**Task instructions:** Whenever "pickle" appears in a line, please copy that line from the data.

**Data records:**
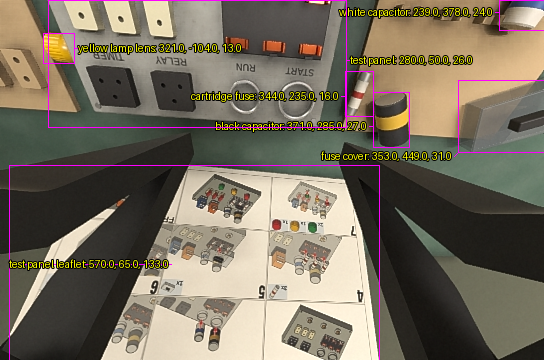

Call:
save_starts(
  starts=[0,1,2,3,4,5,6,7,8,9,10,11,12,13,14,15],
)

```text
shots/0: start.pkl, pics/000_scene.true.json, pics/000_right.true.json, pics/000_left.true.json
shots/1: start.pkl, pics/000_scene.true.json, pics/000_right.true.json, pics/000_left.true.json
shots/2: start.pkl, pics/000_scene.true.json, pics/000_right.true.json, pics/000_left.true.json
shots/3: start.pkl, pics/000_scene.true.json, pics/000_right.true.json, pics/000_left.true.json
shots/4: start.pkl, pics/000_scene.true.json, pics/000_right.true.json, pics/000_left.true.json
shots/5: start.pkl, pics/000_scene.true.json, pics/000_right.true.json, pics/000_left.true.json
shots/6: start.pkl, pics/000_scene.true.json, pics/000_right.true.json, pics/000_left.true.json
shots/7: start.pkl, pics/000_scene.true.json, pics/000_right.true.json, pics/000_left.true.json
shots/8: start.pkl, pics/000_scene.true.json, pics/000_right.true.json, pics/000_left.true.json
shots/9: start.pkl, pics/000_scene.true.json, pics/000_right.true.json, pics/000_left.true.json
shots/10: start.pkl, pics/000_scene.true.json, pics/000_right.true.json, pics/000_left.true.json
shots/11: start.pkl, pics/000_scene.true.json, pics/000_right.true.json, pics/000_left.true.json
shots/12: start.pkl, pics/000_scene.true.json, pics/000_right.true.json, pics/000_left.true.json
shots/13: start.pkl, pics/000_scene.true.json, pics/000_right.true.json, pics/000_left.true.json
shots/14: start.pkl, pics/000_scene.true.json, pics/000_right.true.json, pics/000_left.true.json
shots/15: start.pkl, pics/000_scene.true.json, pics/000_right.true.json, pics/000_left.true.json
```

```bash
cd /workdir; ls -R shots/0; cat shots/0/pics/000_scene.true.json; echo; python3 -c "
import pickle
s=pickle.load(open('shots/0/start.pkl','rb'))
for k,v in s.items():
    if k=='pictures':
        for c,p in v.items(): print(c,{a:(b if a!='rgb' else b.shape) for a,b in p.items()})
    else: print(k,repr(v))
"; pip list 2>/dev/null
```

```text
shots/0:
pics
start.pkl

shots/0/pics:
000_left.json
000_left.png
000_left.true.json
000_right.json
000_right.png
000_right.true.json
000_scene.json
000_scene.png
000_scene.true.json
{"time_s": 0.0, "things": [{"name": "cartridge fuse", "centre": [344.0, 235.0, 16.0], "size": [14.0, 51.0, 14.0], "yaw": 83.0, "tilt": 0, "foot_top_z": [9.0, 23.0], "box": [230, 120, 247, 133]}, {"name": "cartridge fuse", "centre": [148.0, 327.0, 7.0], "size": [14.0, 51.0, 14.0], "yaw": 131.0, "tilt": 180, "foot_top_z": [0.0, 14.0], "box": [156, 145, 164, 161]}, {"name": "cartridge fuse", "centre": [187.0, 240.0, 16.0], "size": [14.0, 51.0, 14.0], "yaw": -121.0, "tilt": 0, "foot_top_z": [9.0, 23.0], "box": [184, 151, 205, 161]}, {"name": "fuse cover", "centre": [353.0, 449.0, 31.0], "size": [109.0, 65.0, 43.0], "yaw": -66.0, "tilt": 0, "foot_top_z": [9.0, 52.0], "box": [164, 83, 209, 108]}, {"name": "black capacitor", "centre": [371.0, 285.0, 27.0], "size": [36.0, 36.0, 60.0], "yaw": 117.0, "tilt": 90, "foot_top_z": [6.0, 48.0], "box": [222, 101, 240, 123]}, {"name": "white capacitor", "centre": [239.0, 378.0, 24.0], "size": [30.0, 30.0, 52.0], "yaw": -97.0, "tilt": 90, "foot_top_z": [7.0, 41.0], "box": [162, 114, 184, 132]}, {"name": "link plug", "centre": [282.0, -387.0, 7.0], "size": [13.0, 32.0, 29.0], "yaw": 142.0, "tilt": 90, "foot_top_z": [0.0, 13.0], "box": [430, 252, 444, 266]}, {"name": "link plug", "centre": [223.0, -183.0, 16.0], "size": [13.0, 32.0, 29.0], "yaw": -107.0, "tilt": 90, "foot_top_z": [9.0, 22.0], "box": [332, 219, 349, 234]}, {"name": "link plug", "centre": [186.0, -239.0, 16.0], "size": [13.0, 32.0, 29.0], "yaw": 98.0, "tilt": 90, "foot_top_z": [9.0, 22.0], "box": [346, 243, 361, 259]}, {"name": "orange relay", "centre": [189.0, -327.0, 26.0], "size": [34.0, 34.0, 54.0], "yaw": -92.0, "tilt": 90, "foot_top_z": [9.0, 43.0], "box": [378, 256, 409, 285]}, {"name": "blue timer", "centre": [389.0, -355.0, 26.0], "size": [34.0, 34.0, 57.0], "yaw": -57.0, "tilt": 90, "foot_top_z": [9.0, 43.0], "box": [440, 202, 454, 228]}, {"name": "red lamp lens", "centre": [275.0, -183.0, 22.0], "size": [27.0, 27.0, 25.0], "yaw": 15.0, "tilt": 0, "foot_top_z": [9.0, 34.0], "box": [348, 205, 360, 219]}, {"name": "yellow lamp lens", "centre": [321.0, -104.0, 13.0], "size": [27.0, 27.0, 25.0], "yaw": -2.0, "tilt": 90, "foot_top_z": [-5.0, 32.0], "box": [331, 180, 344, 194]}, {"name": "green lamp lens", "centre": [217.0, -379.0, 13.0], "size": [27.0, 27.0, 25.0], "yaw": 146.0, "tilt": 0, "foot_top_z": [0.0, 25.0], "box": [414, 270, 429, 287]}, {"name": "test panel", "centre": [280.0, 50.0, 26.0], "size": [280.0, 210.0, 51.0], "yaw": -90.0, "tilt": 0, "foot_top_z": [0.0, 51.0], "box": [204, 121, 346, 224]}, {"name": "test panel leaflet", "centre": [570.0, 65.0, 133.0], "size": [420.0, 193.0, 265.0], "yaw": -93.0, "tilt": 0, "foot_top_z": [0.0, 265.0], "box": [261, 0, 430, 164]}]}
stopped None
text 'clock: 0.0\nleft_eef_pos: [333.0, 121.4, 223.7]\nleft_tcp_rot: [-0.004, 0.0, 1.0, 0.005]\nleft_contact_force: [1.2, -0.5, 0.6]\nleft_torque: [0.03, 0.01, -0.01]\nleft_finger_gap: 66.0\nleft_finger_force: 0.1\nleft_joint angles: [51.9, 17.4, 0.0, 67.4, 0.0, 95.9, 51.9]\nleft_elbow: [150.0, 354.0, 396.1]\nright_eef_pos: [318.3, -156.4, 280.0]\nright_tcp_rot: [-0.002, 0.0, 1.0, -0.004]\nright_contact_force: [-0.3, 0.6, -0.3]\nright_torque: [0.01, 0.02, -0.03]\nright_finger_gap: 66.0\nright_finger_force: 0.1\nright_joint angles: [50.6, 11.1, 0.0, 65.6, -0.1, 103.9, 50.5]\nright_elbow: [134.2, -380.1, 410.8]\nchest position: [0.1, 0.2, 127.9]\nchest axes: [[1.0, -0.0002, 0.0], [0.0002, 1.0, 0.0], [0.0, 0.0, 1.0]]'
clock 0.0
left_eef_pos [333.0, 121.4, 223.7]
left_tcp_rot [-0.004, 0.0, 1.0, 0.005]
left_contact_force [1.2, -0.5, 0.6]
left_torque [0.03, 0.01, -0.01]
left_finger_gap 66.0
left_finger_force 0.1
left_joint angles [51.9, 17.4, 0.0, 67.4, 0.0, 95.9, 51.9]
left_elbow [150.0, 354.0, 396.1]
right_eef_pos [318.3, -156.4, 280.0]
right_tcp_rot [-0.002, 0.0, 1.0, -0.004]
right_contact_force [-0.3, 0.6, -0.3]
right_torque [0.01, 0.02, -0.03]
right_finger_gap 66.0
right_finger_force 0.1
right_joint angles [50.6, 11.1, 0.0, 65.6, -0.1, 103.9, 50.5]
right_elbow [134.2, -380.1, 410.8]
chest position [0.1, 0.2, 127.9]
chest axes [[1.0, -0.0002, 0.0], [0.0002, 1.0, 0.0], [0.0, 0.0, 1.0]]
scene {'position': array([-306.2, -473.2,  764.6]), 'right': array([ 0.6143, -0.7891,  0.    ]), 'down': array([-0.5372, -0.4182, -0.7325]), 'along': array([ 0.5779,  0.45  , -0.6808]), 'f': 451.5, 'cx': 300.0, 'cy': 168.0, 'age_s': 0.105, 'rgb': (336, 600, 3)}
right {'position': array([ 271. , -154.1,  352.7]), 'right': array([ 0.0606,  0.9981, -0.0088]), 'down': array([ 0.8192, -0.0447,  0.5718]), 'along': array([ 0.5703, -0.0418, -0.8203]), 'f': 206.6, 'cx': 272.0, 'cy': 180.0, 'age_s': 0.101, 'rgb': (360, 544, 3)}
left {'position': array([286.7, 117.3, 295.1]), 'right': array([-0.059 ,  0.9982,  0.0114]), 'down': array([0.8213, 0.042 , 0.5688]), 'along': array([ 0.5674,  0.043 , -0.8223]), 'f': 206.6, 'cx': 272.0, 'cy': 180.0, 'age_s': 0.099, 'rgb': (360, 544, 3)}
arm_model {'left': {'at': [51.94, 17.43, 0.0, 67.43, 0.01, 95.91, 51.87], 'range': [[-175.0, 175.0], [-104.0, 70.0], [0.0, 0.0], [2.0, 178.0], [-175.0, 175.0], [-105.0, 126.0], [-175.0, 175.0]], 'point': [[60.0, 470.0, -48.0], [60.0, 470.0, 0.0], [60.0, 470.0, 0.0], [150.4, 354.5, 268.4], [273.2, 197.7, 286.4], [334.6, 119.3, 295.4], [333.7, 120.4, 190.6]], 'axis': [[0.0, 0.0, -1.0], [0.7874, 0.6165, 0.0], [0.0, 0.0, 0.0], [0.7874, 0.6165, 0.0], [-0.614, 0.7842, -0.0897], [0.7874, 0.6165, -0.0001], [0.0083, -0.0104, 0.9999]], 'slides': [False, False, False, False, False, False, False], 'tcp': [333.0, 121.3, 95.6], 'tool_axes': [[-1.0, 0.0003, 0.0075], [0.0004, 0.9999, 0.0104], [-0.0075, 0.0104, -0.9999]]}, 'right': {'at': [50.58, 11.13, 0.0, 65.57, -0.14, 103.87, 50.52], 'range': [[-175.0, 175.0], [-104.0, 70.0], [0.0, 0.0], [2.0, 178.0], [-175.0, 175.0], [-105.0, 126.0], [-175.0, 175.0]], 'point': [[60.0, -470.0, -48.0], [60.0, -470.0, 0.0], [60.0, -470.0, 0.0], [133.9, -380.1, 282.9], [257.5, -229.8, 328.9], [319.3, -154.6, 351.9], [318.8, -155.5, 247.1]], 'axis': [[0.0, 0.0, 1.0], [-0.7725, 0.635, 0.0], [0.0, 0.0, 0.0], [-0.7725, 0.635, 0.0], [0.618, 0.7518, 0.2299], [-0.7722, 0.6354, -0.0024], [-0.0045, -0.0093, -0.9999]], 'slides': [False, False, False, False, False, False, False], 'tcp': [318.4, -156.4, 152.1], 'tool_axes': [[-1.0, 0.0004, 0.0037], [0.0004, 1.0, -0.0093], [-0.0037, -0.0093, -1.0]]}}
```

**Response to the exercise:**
import pickle
s=pickle.load(open('shots/0/start.pkl','rb'))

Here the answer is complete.